SiC-TGAP: A machine learning interatomic potential for radiation damage simulations in 3C-SiC
Ali Hamedani, Andrea E. Sand
TL;DR
This work presents TGAP, a Gaussian Approximation Potential for 3C-SiC trained on crystalline, liquid, and amorphous configurations, including 21 defect types, to enable accurate radiation-damage simulations. By employing two-body and turboSOAP descriptors alongside the NLH repulsive potential, TGAP reproduces bulk thermomechanical properties, melting behavior, and disordered-phase characteristics with close alignment to DFT and experimental data, while improving upon classical potentials.

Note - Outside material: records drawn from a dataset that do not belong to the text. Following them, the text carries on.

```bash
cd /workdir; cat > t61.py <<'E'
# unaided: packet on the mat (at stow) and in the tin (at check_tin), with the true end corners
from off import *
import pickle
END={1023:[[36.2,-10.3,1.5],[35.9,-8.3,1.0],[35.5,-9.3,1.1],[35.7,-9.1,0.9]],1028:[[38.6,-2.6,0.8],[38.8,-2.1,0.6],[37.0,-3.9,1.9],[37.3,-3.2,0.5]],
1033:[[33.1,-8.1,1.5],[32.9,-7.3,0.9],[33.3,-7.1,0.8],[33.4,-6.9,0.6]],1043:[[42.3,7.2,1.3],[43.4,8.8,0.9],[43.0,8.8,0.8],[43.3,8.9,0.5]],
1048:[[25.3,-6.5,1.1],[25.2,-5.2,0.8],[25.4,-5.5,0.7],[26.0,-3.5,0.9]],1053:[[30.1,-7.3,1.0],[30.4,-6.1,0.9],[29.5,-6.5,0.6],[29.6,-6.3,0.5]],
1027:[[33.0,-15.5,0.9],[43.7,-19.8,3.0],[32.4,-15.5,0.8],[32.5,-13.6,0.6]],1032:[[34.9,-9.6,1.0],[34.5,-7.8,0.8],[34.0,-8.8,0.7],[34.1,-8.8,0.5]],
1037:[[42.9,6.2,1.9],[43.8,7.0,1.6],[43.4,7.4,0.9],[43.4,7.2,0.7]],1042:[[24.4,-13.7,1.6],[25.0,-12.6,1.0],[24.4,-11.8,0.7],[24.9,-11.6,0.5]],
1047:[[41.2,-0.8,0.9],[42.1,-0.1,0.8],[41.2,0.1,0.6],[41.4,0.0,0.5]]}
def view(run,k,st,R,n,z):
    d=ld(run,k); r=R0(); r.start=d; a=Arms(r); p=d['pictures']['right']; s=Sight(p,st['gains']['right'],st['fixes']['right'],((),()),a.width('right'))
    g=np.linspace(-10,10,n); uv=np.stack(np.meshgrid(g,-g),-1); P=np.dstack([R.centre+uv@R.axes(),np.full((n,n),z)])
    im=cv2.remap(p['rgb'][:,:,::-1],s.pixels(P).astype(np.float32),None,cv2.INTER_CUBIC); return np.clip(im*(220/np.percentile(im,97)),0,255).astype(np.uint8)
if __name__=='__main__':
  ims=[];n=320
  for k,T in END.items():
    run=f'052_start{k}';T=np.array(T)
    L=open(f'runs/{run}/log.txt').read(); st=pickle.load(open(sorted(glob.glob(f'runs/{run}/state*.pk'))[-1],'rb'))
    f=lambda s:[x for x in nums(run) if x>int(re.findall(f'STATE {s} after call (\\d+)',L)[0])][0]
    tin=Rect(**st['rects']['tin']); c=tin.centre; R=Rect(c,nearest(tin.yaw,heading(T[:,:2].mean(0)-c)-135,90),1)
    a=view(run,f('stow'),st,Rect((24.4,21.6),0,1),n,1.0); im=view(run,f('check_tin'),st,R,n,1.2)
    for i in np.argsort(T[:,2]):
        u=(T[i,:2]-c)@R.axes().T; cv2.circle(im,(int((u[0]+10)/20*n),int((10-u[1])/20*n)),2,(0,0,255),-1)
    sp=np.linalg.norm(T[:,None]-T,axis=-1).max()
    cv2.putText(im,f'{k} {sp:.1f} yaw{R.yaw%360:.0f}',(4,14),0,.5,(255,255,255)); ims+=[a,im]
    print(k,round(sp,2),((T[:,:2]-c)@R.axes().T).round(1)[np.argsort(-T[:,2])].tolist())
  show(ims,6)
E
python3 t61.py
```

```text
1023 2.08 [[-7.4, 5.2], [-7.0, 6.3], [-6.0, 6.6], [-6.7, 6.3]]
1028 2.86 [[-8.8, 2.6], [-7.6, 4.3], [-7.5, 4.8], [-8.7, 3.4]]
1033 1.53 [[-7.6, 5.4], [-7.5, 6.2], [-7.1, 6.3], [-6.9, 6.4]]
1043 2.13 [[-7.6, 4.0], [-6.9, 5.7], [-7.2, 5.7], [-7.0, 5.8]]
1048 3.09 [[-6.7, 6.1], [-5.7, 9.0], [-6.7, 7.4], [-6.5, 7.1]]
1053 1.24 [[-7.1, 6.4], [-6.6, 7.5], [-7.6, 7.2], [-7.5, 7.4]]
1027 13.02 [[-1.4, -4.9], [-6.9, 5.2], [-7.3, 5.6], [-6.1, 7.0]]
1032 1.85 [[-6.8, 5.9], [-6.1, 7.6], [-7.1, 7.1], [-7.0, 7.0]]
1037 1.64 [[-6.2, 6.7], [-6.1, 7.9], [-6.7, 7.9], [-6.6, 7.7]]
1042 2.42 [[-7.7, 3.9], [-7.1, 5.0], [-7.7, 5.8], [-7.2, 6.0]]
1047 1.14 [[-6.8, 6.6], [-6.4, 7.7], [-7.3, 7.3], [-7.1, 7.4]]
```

TGAP delivers defect formation energies, interstitial stability, and vacancy migration barriers that closely track ab initio results, and it captures carbon decomposition and graphene-like clustering in liquid SiC—crucial features for modeling primary damage and damage accumulation. Overall, TGAP provides a robust, efficient tool for atomistic radiation-damage studies in cubic SiC, enabling more reliable predictions of cascade evolution and defect populations in high-temperature, high-dose environments.
Abstract
Silicon carbide (SiC) has long been a subject of study for its application in harsh environments. Existing empirical interatomic potentials for 3C-SiC show significant discrepancies in predicting the properties that are crucial in describing the evolution of defects generated in collision cascades. We present a Gaussian approximation potential model for 3C-SiC (TGAP) trained by two-body and the turboSOAP many-body descriptors. The dataset covers crystalline, liquid and amorphous phases. To accurately capture defect dynamics, twenty-one defect types have been included in the dataset. TGAP captures the experimentally observed decomposition of carbon atoms in the liquid phase at atmospheric pressure, while also accurately reproducing the radial distribution function of the high-temperature homogeneous liquid phase across a range of densities. Moreover, it predicts the melting point in very good agreement with density functional theory and experiments. The potential is equipped with the Nordlund-Lehtola-Hobler repulsive potential to capture the high repulsion of recoils in the collision cascades. TGAP provides an accurate tool for atomistic simulation of radiation damage in cubic SiC.